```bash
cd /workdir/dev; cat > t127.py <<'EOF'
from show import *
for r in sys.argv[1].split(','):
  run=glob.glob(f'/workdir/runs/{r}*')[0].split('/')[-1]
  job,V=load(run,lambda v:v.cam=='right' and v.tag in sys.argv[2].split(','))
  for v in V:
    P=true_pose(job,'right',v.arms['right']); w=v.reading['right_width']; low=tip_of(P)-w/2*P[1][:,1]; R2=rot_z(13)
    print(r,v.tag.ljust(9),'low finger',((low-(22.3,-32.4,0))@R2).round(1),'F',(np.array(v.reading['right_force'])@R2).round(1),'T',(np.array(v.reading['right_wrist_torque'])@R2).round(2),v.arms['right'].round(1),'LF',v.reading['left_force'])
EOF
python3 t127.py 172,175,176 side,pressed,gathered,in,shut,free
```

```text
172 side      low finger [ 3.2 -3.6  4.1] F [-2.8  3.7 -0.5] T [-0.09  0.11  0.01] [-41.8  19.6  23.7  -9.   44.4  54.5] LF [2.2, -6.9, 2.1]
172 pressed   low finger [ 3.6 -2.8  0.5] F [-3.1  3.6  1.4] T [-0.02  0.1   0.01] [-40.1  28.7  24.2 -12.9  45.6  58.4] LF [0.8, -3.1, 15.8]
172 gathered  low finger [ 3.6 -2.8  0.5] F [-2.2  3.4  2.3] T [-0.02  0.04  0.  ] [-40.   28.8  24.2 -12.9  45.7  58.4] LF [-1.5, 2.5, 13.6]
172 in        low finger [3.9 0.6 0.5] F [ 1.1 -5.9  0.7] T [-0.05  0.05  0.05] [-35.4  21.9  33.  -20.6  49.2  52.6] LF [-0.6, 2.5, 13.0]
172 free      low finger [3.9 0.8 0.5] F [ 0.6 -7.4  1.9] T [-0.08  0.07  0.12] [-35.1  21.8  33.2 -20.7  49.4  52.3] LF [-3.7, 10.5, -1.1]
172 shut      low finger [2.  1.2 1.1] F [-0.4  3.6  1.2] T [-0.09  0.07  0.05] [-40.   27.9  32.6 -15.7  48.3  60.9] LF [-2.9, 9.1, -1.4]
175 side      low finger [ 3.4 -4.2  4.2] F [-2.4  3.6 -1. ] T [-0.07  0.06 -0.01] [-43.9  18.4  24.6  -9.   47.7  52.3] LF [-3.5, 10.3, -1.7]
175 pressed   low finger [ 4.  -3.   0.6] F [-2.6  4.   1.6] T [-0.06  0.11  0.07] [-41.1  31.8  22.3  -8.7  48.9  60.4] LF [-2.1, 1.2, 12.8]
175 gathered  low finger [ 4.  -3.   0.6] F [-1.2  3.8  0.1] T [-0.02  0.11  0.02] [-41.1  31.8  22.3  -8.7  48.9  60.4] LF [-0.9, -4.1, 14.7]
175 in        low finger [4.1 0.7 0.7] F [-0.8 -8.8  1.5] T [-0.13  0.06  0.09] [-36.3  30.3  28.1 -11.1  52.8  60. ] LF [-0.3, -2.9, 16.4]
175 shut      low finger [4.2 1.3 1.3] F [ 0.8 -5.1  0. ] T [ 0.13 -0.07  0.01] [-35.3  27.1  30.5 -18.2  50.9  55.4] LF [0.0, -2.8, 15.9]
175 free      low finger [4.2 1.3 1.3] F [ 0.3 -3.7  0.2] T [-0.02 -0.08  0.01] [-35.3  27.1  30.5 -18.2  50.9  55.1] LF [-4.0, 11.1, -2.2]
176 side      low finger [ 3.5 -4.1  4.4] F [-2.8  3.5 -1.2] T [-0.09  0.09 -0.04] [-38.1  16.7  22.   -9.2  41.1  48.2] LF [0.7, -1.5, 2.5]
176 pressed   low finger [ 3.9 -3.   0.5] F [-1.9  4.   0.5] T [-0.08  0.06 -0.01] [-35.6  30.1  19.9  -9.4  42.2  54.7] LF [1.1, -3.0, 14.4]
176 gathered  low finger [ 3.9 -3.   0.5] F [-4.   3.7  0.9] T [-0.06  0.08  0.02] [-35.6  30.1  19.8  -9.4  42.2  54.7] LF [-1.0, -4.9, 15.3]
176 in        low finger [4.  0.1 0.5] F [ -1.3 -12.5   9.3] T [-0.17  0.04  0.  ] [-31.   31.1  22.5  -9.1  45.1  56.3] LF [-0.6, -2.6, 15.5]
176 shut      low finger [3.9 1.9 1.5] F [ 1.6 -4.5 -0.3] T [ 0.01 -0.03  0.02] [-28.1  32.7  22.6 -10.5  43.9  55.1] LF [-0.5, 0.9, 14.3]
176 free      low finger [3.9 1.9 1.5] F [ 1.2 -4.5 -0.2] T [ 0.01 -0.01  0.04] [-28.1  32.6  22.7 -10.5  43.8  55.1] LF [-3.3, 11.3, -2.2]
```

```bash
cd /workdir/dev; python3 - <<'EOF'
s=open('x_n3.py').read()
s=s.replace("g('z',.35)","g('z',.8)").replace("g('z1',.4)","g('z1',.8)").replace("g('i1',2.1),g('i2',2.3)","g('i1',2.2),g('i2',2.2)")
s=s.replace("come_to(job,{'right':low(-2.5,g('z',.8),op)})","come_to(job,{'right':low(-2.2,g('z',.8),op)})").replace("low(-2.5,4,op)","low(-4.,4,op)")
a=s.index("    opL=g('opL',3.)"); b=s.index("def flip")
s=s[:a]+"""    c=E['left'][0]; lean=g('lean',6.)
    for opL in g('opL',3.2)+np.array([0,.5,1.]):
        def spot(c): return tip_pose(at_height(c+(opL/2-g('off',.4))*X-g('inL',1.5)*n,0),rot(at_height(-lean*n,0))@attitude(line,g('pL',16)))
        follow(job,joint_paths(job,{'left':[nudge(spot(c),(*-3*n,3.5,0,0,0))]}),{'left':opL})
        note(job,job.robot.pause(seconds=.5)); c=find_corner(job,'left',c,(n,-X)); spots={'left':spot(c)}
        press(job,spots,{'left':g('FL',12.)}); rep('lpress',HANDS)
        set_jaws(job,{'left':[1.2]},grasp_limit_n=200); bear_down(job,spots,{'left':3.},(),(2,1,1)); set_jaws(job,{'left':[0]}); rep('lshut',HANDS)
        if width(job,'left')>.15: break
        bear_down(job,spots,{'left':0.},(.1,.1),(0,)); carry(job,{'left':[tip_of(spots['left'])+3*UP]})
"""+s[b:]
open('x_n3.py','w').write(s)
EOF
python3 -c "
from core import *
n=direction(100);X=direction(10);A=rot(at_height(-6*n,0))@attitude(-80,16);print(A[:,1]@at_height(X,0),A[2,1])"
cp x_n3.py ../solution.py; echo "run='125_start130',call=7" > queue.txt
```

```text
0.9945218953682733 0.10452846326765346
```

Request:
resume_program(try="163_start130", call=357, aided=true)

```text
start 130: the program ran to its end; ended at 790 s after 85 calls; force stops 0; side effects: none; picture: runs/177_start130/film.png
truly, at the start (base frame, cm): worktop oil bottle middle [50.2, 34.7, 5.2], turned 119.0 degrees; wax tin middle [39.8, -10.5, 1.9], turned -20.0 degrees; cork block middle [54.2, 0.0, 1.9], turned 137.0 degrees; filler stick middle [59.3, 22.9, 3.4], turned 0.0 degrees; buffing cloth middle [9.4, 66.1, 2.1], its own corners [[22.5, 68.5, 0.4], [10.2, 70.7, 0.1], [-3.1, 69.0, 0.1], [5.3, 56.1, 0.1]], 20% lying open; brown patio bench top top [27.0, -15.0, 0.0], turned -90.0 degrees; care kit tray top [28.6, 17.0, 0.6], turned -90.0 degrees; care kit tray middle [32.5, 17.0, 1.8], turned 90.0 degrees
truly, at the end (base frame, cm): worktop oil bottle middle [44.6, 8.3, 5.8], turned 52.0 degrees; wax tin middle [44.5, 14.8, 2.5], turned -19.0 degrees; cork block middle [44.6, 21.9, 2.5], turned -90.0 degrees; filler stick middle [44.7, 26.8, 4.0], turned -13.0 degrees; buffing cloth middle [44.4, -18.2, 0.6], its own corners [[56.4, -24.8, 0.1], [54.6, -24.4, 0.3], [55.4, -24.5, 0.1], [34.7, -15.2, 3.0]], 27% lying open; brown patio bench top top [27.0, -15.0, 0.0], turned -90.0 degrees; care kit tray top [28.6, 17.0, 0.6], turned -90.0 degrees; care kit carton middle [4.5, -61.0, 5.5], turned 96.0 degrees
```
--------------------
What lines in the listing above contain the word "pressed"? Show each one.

python3 t127.py 172,175,176 side,pressed,gathered,in,shut,free
172 pressed   low finger [ 3.6 -2.8  0.5] F [-3.1  3.6  1.4] T [-0.02  0.1   0.01] [-40.1  28.7  24.2 -12.9  45.6  58.4] LF [0.8, -3.1, 15.8]
175 pressed   low finger [ 4.  -3.   0.6] F [-2.6  4.   1.6] T [-0.06  0.11  0.07] [-41.1  31.8  22.3  -8.7  48.9  60.4] LF [-2.1, 1.2, 12.8]
176 pressed   low finger [ 3.9 -3.   0.5] F [-1.9  4.   0.5] T [-0.08  0.06 -0.01] [-35.6  30.1  19.9  -9.4  42.2  54.7] LF [1.1, -3.0, 14.4]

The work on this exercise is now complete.